This Registration Rights Agreement (this “Agreement”) is made and entered into as of ______________________, 2007, by and between Tactical Solution Partners, Inc., a Delaware corporation (the “Company”), and the purchaser that has executed the signature page of this Agreement (the “Purchaser”).

Preliminary Statements

The Purchaser has purchased Units (the “Units”) of the Company, each Unit consisting of two shares of the Company’s common stock, par value $.0001 per share (the “Common Stock”), and one warrant to purchase one share of Common Stock (the “Warrant”).  The Units were purchased pursuant to that certain subscription agreement entered into between the Purchaser and the Company (the “Subscription Agreement”).  The Company has agreed to grant the Purchaser certain registration rights in accordance with the terms of this Agreement.  Therefore, in consideration of the mutual promises and covenants set forth herein, the parties agree as follows:

1.

Definitions.  Capitalized terms used and not otherwise defined herein that are defined in the Subscription Agreement shall have the meanings given such terms in the Subscription Agreement.  As used in this Agreement, the following terms shall have the following meanings:

Commission” means the Securities and Exchange Commission.

Common Stock” means shares of the Company’s common stock, par value $0.0001 per share.

Exchange Act” means the Securities Exchange Act of 1934, as amended, and any successor statute.

Holder” or “Holders” means the Purchaser or Purchasers or any of their affiliates or transferees to the extent any of them hold Registrable Securities.

Indemnified Party” shall have the meaning set forth in Section 5(b).

Indemnifying Party” shall have the meaning set forth in Section 5(b).

Proceeding” means an action, claim, suit, investigation or proceeding (including, without limitation, an investigation or partial proceeding, such as a deposition), whether commenced or threatened.

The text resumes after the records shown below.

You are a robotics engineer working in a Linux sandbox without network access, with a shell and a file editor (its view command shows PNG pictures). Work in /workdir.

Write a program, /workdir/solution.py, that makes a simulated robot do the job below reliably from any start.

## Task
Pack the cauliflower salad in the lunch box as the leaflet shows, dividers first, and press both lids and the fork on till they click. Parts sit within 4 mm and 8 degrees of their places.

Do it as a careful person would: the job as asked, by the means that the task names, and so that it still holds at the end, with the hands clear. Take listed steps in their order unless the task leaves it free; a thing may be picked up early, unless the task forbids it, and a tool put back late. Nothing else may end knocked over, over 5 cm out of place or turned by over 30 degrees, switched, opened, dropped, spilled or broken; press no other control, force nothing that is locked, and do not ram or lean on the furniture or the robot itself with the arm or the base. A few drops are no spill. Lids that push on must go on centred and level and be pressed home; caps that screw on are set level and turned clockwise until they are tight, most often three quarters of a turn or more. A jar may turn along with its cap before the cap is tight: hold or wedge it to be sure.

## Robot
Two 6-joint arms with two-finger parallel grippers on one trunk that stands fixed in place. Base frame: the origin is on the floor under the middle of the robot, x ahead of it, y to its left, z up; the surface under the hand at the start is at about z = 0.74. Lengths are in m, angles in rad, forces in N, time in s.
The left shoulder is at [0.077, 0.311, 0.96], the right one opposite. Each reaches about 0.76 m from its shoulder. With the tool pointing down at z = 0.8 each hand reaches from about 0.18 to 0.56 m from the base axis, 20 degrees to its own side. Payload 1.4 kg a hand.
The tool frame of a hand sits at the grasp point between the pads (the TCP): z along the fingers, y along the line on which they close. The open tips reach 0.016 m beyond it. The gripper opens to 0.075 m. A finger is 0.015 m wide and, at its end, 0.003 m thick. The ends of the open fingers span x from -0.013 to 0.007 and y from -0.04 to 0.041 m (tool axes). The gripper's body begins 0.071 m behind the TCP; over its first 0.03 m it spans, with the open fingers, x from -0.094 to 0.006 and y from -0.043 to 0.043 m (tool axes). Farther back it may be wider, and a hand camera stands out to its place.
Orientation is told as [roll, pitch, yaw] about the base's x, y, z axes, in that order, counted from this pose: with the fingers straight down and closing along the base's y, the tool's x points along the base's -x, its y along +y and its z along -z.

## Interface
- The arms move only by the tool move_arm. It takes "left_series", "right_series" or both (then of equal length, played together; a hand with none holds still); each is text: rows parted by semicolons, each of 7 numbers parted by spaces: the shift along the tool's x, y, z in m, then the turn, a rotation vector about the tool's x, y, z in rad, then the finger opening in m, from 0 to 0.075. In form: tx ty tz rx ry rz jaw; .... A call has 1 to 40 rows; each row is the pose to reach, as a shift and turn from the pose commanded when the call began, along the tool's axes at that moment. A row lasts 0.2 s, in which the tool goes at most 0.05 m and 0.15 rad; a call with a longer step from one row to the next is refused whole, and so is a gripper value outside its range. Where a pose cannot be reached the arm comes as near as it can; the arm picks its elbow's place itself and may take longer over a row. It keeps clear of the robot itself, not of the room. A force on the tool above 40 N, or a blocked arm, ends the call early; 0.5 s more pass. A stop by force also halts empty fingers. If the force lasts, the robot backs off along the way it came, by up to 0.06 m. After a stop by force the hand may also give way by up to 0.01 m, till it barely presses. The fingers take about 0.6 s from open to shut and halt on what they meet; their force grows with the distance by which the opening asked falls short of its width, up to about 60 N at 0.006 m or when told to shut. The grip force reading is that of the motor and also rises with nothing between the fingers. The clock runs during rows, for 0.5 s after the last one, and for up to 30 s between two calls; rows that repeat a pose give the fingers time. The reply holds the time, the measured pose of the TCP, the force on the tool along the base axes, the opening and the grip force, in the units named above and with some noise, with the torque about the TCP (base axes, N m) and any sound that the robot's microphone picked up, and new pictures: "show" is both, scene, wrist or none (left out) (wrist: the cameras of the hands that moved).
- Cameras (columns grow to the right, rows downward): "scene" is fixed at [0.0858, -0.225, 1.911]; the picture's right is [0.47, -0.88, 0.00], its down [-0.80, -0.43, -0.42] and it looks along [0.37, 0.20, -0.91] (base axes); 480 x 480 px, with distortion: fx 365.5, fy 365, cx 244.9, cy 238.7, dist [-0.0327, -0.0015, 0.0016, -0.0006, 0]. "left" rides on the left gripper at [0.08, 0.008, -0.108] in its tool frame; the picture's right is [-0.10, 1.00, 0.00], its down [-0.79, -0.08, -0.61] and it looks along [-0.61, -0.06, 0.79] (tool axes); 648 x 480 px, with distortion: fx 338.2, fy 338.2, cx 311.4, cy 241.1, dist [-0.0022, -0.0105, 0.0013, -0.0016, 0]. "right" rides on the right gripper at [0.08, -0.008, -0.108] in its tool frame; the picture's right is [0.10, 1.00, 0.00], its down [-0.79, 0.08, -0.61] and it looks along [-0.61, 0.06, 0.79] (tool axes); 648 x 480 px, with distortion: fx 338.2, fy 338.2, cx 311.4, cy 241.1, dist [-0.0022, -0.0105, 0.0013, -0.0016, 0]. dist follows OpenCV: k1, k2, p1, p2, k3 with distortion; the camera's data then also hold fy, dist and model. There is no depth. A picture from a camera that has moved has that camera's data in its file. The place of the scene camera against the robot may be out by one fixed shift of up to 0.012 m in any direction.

Prospectus” means the prospectus included in the Registration Statement (including, without limitation, a prospectus that includes any information previously omitted from a prospectus filed as part of an effective registration statement in reliance upon Rule 430A promulgated under the Securities Act), as amended or supplemented by




any prospectus supplement, with respect to the terms of the offering of any portion of the Registrable Securities covered by the Registration Statement, and all other amendments and supplements to the Prospectus, including post-effective amendments, and all material incorporated by reference or deemed to be incorporated by reference in such Prospectus.

Registrable Securities” means the shares of Common Stock purchased as a portion of the Units, or purchased upon exercise of the Warrants contained in the Units, or other securities of the Company or any other issuer or issuable in respect of such shares (because of stock splits, stock dividends, reclassifications, recapitalizations, mergers, combinations or similar events, if applicable); provided, however, that the shares of Common Stock which are Registrable Securities shall cease to be Registrable Securities upon any sale or transfer of such shares pursuant to a Registration Statement, Section 4(1) of the Securities Act, Rule 144 under the Securities Act or otherwise.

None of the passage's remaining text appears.